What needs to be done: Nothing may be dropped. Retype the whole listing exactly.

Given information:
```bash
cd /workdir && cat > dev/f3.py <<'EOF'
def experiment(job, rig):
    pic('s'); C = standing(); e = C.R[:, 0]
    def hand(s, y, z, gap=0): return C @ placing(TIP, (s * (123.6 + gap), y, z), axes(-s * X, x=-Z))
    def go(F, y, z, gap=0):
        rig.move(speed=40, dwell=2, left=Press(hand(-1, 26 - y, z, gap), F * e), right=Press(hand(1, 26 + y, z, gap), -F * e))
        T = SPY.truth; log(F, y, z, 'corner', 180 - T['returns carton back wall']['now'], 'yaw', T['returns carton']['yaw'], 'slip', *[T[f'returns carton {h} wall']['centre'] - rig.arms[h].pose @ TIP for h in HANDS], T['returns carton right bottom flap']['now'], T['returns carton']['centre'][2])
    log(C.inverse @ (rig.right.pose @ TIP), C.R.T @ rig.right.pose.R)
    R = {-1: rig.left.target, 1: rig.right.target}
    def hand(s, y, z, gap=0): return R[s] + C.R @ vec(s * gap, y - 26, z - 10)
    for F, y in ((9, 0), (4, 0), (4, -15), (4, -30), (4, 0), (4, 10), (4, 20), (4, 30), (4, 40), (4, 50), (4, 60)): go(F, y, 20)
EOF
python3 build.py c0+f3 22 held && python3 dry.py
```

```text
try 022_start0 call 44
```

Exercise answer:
```bash
cd /workdir && cat > dev/f3.py <<'EOF'
def experiment(job, rig):
    pic('s'); C = standing(); e = C.R[:, 0]
    def hand(s, y, z, gap=0): return C @ placing(TIP, (s * (123.6 + gap), y, z), axes(-s * X, x=-Z))
    def go(F, y, z, gap=0):
        rig.move(speed=40, dwell=2, left=Press(hand(-1, 26 - y, z, gap), F * e), right=Press(hand(1, 26 + y, z, gap), -F * e))
        T = SPY.truth; log(F, y, z, 'corner', 180 - T['returns carton back wall']['now'], 'yaw', T['returns carton']['yaw'], 'slip', *[T[f'returns carton {h} wall']['centre'] - rig.arms[h].pose @ TIP for h in HANDS], T['returns carton right bottom flap']['now'], T['returns carton']['centre'][2])
    log(C.inverse @ (rig.right.pose @ TIP), C.R.T @ rig.right.pose.R)
    R = {-1: rig.left.target, 1: rig.right.target}
    def hand(s, y, z, gap=0): return R[s] + C.R @ vec(s * gap, y - 26, z - 10)
    for F, y in ((9, 0), (4, 0), (4, -15), (4, -30), (4, 0), (4, 10), (4, 20), (4, 30), (4, 40), (4, 50), (4, 60)): go(F, y, 20)
EOF
python3 build.py c0+f3 22 held && python3 dry.py
```

```text
try 022_start0 call 44
```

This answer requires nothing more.